Отсидев своё. Оттрубив от звонка до звонка. Откинувшись, он ушел на кордон, в обветшалую рубленую, избушку. Завел себе рыжую лайку по имени Машка, и наконец, зажил по настоящему. Обходил лес, гладя смолистые стволы. Слушал, как говорят деревья, как поют птицы, как флейтой звучит на вершинах ветер. Смотрел на жизнь широко открытыми глазами. И вдыхал её полной грудью. Между делом собирал ягоды, грибы и диковинные коряги. Долгими, длинными вечерами вязал веники для Леспромхоза. Возился с Машкой. Такой любопытной, кругленькой, косолапой, с хвостом петелькой, доверчиво тыкающейся носом в его ладонь. И хоть ничего, положительно ничего, не было в ней от большой и отважной Азы. Часто слеза готова была навернуться на его глазах. Но Зверь гнал эту слабость от себя, превращая её в неприязнь и ненависть. Неприязнь с горечью пихтового масла. Родители, школа, училище, армия, море, тюрьма, всё было горько, все прошлое осталось тяжелым осадком. Море. Море он вспоминал с легкой грустью. Но стоило вспомнить людей, и уже ничего светлого не оставалось в его воспоминаниях. Тоска глодала одинокого зверя, как собака глодала кость, раскусывая и высасывая мозг. Вскоре и это прошло. Утихла боль. И он стал просыпаться по утрам и забывать прошлое. Удивительно прекрасный мир открывался каждое утро. И видя всё великолепие закатов и восходов, великолепие каждого дня, ему всё больше казалось, что он жил этой жизнью всегда. А всё злое уходило, оставляя мудрые и добрые мысли.

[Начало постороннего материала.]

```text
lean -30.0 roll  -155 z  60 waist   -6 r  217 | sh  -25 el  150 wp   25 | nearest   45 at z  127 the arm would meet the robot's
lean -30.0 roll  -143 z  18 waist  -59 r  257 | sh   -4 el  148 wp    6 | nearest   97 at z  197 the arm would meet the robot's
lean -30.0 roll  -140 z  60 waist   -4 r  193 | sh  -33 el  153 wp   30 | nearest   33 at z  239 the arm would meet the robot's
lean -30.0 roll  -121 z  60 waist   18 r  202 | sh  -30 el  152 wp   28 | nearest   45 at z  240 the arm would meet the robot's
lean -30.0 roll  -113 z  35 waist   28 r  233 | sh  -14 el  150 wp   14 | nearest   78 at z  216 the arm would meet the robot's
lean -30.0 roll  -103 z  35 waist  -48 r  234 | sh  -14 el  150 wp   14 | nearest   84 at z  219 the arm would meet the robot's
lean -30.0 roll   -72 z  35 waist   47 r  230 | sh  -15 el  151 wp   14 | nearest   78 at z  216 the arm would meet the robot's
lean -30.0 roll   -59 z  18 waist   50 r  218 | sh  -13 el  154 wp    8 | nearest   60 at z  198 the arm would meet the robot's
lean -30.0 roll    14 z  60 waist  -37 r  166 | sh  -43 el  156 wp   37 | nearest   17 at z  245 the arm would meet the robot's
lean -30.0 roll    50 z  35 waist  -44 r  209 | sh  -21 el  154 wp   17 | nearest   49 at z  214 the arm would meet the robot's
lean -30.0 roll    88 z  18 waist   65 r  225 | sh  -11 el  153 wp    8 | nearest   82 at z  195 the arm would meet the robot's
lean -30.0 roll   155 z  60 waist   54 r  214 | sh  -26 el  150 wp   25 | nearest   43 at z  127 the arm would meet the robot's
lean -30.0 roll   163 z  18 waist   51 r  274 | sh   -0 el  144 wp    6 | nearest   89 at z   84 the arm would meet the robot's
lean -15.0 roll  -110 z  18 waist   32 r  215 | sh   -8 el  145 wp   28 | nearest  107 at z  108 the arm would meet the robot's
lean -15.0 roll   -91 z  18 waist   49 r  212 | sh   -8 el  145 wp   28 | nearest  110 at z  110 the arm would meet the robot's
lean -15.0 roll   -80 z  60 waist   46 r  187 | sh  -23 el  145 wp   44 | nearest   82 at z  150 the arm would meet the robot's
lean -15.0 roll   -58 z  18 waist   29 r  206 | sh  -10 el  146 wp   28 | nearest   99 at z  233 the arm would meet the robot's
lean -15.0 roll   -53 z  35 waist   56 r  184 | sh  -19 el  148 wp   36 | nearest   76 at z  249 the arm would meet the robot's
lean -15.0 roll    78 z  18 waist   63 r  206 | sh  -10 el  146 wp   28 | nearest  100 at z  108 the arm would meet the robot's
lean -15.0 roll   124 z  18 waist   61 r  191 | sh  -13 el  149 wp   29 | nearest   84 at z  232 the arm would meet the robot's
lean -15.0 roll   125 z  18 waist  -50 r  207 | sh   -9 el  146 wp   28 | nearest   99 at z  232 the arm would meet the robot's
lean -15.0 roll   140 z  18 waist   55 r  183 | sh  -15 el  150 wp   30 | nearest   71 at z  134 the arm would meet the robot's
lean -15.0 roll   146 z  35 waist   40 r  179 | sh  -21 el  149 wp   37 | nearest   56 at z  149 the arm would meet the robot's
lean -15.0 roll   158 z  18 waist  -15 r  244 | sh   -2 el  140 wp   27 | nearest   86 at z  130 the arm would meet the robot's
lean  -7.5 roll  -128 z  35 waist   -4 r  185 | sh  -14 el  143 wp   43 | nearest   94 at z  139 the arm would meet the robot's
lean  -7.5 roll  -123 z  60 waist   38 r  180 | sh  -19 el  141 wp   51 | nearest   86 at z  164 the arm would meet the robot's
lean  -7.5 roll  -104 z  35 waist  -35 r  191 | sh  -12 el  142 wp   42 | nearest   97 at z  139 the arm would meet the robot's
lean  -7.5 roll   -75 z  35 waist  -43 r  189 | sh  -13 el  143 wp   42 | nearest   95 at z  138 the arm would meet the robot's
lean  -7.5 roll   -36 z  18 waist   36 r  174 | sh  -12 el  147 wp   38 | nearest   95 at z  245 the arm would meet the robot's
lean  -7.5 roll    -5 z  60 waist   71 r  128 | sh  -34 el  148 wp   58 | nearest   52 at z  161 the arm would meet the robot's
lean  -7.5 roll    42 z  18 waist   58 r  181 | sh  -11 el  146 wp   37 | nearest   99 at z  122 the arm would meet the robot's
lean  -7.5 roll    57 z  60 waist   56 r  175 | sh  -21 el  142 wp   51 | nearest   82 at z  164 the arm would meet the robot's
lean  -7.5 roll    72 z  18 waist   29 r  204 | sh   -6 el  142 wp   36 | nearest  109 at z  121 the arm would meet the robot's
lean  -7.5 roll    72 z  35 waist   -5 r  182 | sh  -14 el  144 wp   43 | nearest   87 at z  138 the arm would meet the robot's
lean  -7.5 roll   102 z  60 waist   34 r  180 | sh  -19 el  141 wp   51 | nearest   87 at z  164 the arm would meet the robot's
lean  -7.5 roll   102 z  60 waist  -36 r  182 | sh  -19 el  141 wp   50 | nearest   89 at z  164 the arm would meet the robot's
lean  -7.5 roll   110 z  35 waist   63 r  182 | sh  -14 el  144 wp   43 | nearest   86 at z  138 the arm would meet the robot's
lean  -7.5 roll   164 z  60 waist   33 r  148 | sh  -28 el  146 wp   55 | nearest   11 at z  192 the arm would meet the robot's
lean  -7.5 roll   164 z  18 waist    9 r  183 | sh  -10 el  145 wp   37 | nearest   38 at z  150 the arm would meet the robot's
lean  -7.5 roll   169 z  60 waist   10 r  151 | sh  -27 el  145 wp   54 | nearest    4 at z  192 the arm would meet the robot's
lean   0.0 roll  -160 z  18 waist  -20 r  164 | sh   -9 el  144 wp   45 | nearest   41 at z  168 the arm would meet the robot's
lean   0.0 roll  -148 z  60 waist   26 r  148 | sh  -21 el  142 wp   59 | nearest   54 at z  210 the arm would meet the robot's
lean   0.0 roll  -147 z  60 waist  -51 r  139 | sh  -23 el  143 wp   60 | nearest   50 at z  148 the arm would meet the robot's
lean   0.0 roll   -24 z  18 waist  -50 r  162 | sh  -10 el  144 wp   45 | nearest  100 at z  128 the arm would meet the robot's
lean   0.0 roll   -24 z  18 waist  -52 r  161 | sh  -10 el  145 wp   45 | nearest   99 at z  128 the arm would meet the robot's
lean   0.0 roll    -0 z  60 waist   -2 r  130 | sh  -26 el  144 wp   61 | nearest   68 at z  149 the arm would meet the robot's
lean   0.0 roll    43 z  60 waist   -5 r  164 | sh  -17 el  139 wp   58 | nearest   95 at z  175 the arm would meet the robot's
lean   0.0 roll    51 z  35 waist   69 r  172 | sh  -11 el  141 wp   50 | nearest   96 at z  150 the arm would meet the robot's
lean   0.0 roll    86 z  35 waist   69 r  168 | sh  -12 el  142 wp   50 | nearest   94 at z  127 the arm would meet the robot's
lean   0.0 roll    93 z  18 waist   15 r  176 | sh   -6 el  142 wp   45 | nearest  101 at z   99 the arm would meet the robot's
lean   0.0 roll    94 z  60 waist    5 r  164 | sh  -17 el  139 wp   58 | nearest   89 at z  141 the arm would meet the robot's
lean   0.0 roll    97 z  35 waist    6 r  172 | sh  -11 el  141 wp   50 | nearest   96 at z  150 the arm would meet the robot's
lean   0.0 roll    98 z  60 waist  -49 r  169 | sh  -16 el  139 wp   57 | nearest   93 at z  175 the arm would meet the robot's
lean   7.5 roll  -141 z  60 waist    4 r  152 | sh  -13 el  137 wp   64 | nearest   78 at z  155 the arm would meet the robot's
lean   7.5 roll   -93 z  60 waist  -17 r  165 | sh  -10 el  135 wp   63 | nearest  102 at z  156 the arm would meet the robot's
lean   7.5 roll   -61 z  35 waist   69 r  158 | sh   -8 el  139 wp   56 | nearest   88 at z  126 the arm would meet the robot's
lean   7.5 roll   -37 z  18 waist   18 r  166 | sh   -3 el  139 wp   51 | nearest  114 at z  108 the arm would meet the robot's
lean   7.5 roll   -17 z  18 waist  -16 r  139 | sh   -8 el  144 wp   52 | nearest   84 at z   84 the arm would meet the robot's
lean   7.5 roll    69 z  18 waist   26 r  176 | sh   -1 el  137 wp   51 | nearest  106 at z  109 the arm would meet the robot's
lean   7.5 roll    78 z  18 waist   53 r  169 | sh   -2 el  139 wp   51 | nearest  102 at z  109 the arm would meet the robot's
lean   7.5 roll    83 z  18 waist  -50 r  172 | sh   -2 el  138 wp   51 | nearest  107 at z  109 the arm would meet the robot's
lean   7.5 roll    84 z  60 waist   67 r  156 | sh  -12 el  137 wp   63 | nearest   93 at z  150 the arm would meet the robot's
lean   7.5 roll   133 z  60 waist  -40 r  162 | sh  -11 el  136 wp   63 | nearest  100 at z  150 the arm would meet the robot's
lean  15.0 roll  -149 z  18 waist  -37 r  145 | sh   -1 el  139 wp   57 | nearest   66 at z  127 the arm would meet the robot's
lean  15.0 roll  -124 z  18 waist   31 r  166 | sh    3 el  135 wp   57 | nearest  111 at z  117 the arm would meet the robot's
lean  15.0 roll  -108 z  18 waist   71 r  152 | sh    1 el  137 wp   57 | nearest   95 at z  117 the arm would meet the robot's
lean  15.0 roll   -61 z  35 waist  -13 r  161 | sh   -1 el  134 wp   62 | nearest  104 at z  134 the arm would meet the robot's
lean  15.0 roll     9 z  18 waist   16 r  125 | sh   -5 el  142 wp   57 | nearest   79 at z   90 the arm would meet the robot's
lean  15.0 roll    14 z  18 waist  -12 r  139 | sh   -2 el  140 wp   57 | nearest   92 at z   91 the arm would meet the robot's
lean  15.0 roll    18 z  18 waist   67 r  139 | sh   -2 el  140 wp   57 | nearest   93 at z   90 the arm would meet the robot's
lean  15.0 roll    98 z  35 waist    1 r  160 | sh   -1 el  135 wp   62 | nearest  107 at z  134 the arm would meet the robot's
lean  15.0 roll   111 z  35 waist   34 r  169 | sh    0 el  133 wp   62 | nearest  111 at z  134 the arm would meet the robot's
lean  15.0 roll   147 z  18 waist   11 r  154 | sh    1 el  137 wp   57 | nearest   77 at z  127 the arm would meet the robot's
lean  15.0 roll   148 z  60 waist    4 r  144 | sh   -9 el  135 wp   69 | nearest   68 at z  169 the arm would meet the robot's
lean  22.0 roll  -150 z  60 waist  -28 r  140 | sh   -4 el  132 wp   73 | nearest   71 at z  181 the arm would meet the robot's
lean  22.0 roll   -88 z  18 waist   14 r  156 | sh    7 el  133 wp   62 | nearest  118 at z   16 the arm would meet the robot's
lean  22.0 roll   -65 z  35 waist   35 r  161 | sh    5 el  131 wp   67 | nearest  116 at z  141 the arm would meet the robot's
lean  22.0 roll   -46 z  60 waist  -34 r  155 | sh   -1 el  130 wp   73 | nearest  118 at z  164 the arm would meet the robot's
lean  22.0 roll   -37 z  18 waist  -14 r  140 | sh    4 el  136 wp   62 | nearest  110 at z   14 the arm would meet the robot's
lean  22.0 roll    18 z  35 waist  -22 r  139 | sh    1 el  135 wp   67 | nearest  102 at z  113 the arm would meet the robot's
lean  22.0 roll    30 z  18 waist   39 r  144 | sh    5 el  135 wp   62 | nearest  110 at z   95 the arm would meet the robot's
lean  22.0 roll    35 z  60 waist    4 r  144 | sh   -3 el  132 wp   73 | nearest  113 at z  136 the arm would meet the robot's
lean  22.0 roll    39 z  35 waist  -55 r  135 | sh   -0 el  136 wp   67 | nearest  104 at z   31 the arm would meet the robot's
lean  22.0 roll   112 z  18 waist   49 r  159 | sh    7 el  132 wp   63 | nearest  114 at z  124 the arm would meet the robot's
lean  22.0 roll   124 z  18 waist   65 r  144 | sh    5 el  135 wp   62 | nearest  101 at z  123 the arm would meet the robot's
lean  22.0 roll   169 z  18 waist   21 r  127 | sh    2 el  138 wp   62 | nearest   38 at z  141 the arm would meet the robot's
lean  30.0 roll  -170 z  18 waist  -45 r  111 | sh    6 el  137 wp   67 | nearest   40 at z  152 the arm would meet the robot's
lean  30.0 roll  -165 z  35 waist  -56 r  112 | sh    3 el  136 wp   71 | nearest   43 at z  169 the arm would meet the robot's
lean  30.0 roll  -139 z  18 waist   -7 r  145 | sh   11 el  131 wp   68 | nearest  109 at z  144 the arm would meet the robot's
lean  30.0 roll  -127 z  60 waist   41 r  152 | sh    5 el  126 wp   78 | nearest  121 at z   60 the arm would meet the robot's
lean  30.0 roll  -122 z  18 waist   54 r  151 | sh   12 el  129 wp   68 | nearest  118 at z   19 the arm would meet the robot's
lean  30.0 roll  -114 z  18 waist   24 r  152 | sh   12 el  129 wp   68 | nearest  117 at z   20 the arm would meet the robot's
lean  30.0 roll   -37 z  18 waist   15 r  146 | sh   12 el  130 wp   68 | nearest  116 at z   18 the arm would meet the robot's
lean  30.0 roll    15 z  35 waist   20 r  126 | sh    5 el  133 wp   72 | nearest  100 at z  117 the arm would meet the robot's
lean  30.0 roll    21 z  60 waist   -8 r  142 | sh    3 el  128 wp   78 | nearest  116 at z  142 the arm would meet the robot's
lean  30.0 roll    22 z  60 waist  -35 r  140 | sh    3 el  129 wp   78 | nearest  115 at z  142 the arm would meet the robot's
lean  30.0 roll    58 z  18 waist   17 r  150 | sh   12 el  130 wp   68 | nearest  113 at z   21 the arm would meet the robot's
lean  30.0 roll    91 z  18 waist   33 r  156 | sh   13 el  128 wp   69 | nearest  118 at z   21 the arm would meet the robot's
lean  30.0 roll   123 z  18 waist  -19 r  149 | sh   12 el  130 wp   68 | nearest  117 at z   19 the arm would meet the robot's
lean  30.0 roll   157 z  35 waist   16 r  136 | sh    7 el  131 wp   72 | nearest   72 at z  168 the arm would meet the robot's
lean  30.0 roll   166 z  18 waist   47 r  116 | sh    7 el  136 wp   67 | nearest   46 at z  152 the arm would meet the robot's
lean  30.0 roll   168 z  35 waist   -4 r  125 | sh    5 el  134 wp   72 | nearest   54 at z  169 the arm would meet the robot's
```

И как-то вечером, зимой, когда в печи трещал огонь, бросая блики через трещины в кирпичах, Машка сладко растянулась на полу, подставив белое брюхо теплу, исходившему от печи. А Зверь, сидя на топчане, латал рюкзак. Под окном захрустел снег. Пинком ноги распахнулась дверь и в избушку ворвались клубы холодного воздуха и двое в тяжелых тулупах, От них несло перегаром и кислым запахом немытого тела.
— Сидеть! — скомандовал первый, наставив ружьё на хозяина.
Машка, подняв шерсть на загривке, зарычала, сморщив нос.
— Где ружьё? — спросил первый, косясь то на Машку, то на её хозяина. И было непонятно, кто из этих двух представляет большую опасность. То ли Машка, вымахавшая за год, с широкой грудью и узкой талией, то ли Зверь, ощерившийся в недоброй улыбке, и представляющий из себя узел из сухожилий.
Никто не успел ничего сказать, как Машка сорвалась с места и прыгнула на врага. Он выстрелил. Тонко и обиженно взвизгнув, она рухнула на него. Зверь метнулся в угол и выстрелил. Дверь хлопнула. Второй сбежал, пулей вылетев в открытую дверь. Зверь не гнался и не стрелял, Он подошел к Маше. Собака лежала поверх врага неестественно широко разбросав лапы и уткнувшись, мордой в его грудь. Казалось, что вот так, совсем по-щенячьи прижалась она к хозяину и уснула. Зверь нагнулся и поднял её, совсем не замечая изуродованного дробью лица того, кто еще совсем недавно называл себя человеком. Зверь сел на топчан, и, положив собаку себе на колени, просидел так всю ночь. И руки его тихо скользили по рыжей, лохматой шерсти. И тихие, произносимые как в молитве слова, часто переходили в бессмысленное, только ему понятное бормотание:
— Маша, Машенька… Ах, нельзя же так… Нехорошо так… Зачем?..
Не надо, совсем не надо… Разве оно лучше? Разве можно? Мысли, складками отражались на его лице, венами, набухшими на лбу. Мучили воспоминания о прожитой жизни, о жизни, прожитой совсем не так, и о последних годах, проведенных в тайге. И что-то непонятное и страшное происходило с ним в эту ночь. И сведенная в судороге маска Зверя часто разглаживалась, и лицо обретало совсем другие незнакомые черты. И покачиваясьв трансе, словно баюкая Машеньку, баюкал он своё сердце, уставшее от ненависти. И что знает, как оно не разорвалось в эту ночь. Ночь, в которую умер его любимый зверь. А на утро заскрипел снег, и со двора закричали:
— Зверь! Выходи! Ты окружен!
Он вышел и отбросил в снег ненужное ружьё. И в прищуре, взглянув на небо с уже восходящим солнцем, сказал:
— Меня зовут Серёжа…
11.91 г. АРТЫБАШ.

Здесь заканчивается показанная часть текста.